I love how you used only the fist half of the essay to share the experience but the second half to reflect. Which resources did you use to learn how to write your college essay?

I think what students get too caught up on is finding the perfect story that sounds good. I remembered after that happened, I was so angry. Anger just filled my heart in every way towards that company. Whenever I heard the name, something would flare up in me where I would just get so angry. Those emotions stayed with me for such a long time, and that really impacted how I’m going to function and how I’m going to learn to trust people in the future. And so I just wrote about the moment that impacted me the most, not necessarily the thing that sounds the best, because when I worked there, that wasn’t me being a leader; I was just a worker.

What were other essay ideas that you considered?

I could have written about my class presidency, a huge event that I planned, or I could have written about Boy Scouts or anything, but I knew that that story about my own ethics probably represents the best version of myself. It talks about who I want to be as a person, it talks about what kind of person I became after that. And that wasn’t a small moment, either. I remember talking about it with my dad a lot. When I was brainstorming topics, there were other ideas that came up. Key Club was my biggest involvement in high school, so I was debating on writing about that. But then I thought that I would have a much better time writing this essay on my ethics. And the best essays are the essays that you have a good time writing.

You mentioned your dad a few times and how your family was so happy about your UPenn acceptance.  Can you share a bit about your upbringing and how that might have contributed to your acceptance to Wharton?

My dad works; my mom works around the house. My dad has always been a very strong advocate for a higher education because he never graduated. And that decision haunts him to this day: that if he did have a college degree right now, we would be living such an easier life. He was a business person as well. He had a lot of prospects in business, but he said he didn’t manage his money properly and that when he was young, he was dumb and made reckless decisions. And so he says that no matter what you want to do, you can do these business ventures, you can go out and start your own company, you can go out and do art or whatever, but always have a college degree to back that up.

How does your dad’s heavy emphasis on higher ed differ from the messaging you hear outside of your family?

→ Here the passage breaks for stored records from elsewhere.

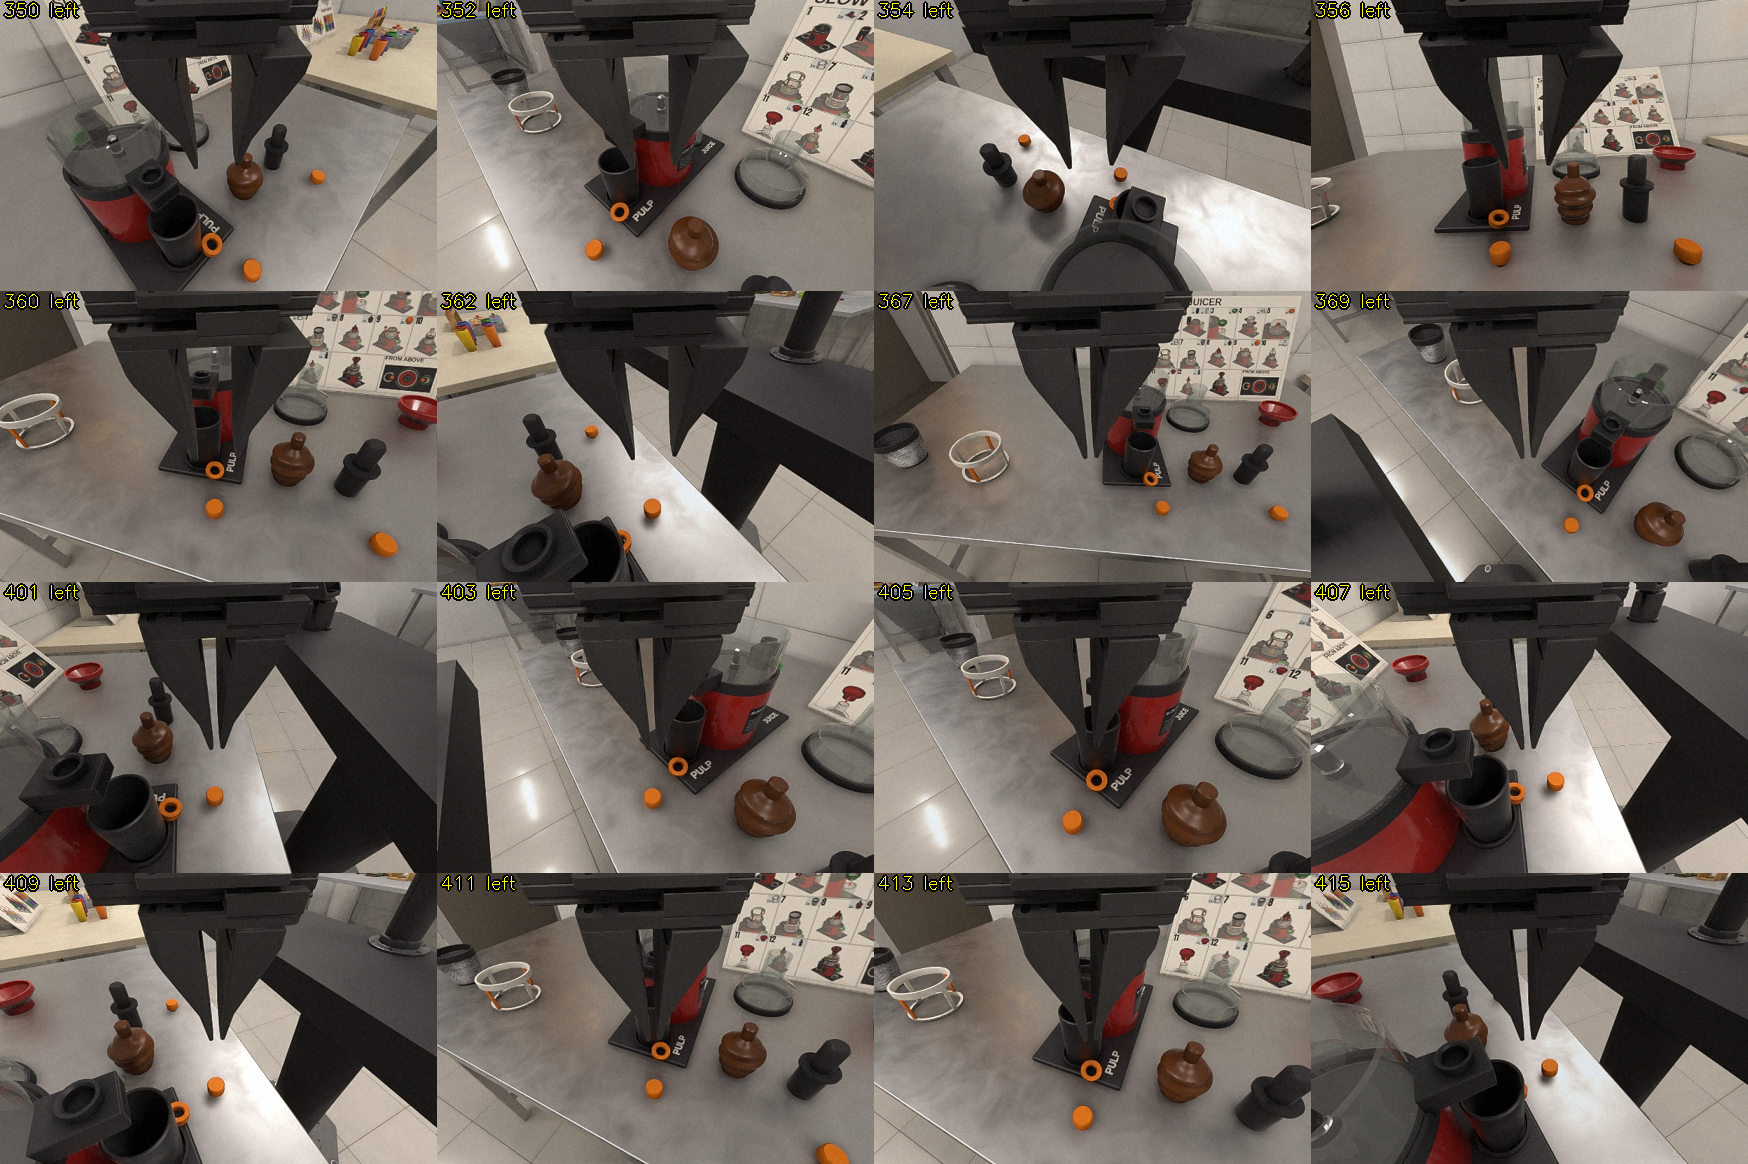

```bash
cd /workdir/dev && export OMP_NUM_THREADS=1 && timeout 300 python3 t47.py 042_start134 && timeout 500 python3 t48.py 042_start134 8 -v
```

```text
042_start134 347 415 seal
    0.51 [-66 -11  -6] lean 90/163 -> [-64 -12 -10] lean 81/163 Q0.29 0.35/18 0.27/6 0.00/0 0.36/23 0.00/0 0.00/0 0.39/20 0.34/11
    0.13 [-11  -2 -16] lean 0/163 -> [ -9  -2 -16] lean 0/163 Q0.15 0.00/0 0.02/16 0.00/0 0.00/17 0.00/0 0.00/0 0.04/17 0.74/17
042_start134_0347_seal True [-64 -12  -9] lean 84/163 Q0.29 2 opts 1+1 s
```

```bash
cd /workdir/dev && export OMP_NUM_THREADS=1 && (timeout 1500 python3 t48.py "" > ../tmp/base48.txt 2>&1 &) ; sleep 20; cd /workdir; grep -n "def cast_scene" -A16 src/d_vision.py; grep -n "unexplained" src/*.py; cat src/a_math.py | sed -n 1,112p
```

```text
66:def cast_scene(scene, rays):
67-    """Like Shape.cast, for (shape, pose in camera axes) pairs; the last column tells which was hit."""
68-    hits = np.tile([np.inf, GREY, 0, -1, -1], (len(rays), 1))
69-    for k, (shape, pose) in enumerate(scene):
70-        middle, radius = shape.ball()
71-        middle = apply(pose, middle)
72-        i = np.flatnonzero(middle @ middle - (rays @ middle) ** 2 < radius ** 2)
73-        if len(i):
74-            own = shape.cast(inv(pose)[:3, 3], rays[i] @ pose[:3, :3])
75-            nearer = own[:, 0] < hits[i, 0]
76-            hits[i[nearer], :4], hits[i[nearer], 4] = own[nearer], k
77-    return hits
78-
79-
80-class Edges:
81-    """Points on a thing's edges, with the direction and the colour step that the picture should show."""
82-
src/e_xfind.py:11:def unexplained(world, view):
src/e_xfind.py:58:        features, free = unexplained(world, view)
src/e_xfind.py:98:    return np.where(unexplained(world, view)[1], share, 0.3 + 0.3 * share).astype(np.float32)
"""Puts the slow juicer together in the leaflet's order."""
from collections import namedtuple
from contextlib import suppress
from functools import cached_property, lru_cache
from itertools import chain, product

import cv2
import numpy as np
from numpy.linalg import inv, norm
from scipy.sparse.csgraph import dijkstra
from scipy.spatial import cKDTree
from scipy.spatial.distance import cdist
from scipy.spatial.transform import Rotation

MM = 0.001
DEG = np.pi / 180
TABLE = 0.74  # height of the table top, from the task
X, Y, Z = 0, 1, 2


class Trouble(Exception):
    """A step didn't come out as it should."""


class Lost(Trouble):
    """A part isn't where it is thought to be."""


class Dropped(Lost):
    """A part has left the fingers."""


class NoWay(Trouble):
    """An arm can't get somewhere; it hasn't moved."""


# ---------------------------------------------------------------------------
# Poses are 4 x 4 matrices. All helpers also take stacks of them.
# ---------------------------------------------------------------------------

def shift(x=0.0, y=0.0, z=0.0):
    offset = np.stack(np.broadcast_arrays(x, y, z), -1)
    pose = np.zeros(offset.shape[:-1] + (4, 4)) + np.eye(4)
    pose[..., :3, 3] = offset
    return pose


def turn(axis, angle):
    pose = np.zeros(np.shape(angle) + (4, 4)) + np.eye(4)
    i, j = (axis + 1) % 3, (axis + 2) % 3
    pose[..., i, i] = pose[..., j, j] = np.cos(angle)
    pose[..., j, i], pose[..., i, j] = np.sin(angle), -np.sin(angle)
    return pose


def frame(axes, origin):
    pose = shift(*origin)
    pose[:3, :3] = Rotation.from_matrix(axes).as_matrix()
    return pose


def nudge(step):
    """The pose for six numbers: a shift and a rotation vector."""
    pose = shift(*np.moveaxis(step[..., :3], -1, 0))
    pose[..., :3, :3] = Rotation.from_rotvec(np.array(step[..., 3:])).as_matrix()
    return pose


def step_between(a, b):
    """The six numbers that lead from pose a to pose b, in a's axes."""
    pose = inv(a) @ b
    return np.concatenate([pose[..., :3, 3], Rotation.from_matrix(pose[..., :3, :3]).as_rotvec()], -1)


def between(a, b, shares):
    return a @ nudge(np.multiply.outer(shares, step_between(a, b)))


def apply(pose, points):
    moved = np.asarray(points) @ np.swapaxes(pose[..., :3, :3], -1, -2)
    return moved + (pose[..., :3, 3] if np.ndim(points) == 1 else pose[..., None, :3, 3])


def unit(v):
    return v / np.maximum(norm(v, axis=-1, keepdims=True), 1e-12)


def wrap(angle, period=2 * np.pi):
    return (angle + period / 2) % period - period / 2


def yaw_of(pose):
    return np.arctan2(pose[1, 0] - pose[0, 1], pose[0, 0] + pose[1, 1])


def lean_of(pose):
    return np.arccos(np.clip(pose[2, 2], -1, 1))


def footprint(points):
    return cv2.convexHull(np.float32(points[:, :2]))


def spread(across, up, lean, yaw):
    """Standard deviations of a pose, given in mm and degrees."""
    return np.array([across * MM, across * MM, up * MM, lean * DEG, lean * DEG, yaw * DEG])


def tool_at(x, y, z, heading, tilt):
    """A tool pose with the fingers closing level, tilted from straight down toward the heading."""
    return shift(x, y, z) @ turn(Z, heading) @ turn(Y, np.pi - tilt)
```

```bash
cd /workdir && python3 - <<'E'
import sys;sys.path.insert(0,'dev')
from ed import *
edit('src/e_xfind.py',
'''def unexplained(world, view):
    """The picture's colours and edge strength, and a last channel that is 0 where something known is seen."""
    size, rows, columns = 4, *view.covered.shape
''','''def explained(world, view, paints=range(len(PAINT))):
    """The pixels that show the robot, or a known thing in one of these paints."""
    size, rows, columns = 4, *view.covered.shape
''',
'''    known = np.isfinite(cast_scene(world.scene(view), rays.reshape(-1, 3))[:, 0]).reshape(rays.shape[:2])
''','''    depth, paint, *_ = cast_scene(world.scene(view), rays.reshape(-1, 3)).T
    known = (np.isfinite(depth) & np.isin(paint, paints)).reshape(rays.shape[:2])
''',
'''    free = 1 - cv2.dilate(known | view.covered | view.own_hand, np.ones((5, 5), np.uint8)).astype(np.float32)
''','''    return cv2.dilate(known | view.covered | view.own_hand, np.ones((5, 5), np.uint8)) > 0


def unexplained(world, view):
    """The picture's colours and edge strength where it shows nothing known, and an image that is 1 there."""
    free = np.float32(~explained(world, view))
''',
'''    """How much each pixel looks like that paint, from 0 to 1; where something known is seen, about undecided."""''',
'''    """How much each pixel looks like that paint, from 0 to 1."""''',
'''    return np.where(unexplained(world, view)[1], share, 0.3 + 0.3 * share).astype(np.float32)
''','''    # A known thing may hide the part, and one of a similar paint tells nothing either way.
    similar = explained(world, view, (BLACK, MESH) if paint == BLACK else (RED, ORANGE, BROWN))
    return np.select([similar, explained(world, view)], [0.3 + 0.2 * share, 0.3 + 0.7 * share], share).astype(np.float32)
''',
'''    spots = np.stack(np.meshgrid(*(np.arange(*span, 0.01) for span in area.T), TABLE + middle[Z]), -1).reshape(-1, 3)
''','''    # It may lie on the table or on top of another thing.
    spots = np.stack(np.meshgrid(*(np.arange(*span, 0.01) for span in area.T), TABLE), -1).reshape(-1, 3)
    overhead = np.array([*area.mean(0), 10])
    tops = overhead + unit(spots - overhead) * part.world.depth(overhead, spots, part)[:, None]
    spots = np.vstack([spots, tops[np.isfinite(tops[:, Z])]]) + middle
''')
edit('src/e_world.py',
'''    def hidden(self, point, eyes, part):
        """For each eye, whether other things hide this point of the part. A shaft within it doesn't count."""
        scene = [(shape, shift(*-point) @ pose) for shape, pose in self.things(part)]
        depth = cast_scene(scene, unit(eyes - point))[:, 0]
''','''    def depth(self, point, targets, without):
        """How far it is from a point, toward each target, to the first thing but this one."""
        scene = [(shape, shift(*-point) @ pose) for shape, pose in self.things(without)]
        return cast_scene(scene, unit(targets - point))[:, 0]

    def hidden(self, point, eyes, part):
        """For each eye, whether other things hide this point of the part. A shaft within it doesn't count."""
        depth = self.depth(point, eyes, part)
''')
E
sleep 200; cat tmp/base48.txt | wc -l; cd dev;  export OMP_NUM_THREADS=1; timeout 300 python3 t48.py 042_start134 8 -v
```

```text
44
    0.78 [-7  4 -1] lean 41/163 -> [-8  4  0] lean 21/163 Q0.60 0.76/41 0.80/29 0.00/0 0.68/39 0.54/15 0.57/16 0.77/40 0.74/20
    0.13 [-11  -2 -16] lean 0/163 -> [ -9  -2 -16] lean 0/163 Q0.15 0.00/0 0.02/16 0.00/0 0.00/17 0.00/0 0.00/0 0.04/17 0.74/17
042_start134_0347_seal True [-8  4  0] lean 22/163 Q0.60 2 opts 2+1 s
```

Now, there are a lot more articles and entrepreneurs saying, “You don’t need to go to college, you don’t need to do that.” I had a little phase where I was like, “I don’t want to go to college. I don’t want to do this. I’m just going to start a business,” or “I’m just going to do an internship or something.” But then eventually, I still applied to college, so I’m here now. My dad really drilled that I needed to go to college. He never really pushed me to go to a top college. My parents were very pushy about the SAT and the ACT, but luckily, that got cancelled, and I never took the SAT and ACT, so that was a big relief on my end. But in terms of my extracurriculars, my parents never pushed anything on me, and I did everything that I enjoyed in high school.

Speaking of your extracurriculars, can you share what your high school environment was like and your involvement outside of class?

Our high school is a public high school. When I looked at our demographics chart, it was 60-something percent Asian American. So there were many highly driven students at our school. Our school had probably every single AP class that you would ever want to take or need to take. I never found it too rigorous, but the competition was definitely very, very up there. If you wanted to, you could stack your classes with 12 APs by the end of your senior year.

How did your high school’s rigorous and competitive environment affect you as a student?

Going to high school in that environment made me more ambitious. I remember in the beginning of freshman year, I was so college-driven, as in, “I want to do everything that I can to look good for college from the beginning my freshman year.” I signed up for everything that I could, and then eventually I did none of those things. I started to narrow down my list a little bit, and I joined Key Club, and Key Club was fun, so I started getting involved in that.

Then I realized that Key Club wasn’t just like a club; it like stretches up to division, and then it goes up to the state level, and then it goes up to the international level. I stayed in that. And then I also ran for class president my freshman year. I won my freshman year, and I did that for the next four years. The competition in the community in really did impact me. The standard where I could consider myself to be “good” or “enough,” was really high. If I went to maybe another school that wasn’t as competitive, where the average GPA was lower, then maybe I would have thought getting all Bs was enough for me.

Being in such a competitive neighborhood, did you ever feel pressured to use tutors or college consultants to keep up?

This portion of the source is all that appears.